好不容易把前來表達關切的人們和美露莘送走,那維萊特輕輕呼了口氣。

“雖然很不想這麽說,但現在可不是我們能喘口氣的時候。”

萊歐斯利露出一個遺憾的神情,指了指辦公桌:“看——逐影庭提交的案卷文書,執律庭申請的搜查令,還有軍事庭呈遞的自肅令……全都是需要你批覆的。

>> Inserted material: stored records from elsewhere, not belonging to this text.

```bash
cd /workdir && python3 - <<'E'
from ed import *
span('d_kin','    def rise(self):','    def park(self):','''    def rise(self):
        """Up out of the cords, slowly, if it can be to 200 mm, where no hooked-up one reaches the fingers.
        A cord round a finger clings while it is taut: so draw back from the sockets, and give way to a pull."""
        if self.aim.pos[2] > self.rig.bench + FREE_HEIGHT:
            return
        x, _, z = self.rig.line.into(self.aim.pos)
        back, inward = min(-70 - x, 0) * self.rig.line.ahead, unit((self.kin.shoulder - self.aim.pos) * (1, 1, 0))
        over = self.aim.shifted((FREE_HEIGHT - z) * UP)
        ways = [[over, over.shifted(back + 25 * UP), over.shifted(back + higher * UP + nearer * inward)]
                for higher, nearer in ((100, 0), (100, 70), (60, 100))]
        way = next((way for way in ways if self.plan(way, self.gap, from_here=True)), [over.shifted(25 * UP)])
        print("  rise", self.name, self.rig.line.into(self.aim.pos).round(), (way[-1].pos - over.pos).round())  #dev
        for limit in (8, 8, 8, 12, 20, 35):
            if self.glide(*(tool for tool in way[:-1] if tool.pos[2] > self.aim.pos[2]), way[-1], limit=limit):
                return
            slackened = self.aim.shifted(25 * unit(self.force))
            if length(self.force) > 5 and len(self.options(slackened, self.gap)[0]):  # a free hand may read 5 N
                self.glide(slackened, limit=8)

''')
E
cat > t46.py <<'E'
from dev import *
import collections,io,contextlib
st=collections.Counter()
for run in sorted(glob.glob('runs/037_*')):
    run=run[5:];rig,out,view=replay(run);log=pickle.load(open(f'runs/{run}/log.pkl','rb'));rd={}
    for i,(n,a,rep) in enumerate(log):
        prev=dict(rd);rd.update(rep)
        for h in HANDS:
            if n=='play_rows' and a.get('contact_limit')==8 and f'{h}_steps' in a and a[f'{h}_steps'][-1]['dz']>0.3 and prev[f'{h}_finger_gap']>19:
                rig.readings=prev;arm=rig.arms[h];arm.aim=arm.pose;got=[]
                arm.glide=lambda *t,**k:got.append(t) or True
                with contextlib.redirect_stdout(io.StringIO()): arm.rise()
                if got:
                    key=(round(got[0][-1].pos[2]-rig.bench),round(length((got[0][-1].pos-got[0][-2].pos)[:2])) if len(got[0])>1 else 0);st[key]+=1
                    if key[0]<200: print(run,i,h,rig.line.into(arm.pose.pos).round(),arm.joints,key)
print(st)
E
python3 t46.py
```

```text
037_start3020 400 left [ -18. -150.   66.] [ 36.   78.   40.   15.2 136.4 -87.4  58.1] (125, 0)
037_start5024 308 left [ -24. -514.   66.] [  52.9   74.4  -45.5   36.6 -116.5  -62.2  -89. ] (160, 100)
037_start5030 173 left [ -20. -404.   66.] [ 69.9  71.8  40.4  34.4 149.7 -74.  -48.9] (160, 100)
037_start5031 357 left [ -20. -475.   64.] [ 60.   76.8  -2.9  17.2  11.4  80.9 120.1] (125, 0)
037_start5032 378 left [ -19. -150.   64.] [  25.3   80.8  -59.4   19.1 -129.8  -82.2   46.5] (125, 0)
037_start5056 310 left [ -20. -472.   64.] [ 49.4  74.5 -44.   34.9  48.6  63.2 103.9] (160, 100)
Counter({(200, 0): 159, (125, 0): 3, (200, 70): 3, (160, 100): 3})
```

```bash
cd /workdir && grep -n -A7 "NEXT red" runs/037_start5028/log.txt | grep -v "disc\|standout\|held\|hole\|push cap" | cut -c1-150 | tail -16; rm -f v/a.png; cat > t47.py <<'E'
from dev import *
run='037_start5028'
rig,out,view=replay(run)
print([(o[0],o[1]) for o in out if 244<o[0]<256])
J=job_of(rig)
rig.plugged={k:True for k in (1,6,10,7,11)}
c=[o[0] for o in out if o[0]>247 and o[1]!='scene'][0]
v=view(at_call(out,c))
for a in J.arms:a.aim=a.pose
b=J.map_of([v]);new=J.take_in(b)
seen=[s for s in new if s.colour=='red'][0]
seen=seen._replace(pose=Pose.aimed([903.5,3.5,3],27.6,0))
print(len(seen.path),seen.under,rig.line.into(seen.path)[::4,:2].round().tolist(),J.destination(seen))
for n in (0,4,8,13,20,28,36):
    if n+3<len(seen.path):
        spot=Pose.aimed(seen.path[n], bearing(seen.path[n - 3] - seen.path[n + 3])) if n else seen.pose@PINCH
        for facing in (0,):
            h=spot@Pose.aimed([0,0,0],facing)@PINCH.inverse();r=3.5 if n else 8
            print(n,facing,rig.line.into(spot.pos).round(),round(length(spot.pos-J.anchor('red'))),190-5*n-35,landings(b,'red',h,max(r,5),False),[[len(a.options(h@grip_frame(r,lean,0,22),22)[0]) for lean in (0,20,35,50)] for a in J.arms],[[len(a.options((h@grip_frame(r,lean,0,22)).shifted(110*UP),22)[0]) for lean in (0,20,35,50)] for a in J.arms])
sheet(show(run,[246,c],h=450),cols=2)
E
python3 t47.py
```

”

好在那維萊特早已習慣這種工作強度,再加上有萊歐斯利從旁輔助,那些需要與水下對接的卷宗便直接交由他處理了。

直到塞德娜送來熱騰騰的晚飯,兩人才從文書中擡起頭來,驚覺時間已經過了晚上八點。

經典的楓丹菜式擺了滿桌,萊歐斯利驚奇地揚揚眉:“真是豐盛啊,這都是德波大飯店的招牌菜吧。”

那維萊特:“這麽多?”

這桌菜遠遠超出了日常的餐標,如果是公款支出的話……

塞德娜連忙解釋:“我們聽說您平安無事,都很高興,尤其是在得知公爵在議會上做的事後,我們都明白,公爵是在全心全意地幫助您。這些是我們一起湊了摩拉,從德波大飯店買的,感謝公爵為您做的一切。”

那維萊特欣慰:“原來如此。有心了。”

萊歐斯利認真地道了謝:“也請替我轉告其他美露莘,能獲得大家的信任和感謝,是我的榮幸。那維萊特是我生命中最重要的人,他的安全,永遠是我需要優先考慮的事。”

被萊歐斯利如此直白地訴說,還是在美露莘面前剖白,那維萊特總有一種長輩在談戀愛時被小孩撞見的羞赧:“……嗯,咳,那我們先吃飯吧。”

萊歐斯利卻道:“太多了,我們兩個可沒法吃完。克洛琳德呢,她應該還沒下班?”

“真難為你還記得我啊,公爵。”

連日加班,決鬥代理人的高跟鞋踩得都沒往日清脆了,克洛琳德怨氣十足:“逐影庭研判,需要在今晚進行抓捕工作,目前已經下發了封關通告,所有主幹道、海港、巡軌船等交通航道和要塞,全部派遣人手巡查警戒,嚴禁出入。”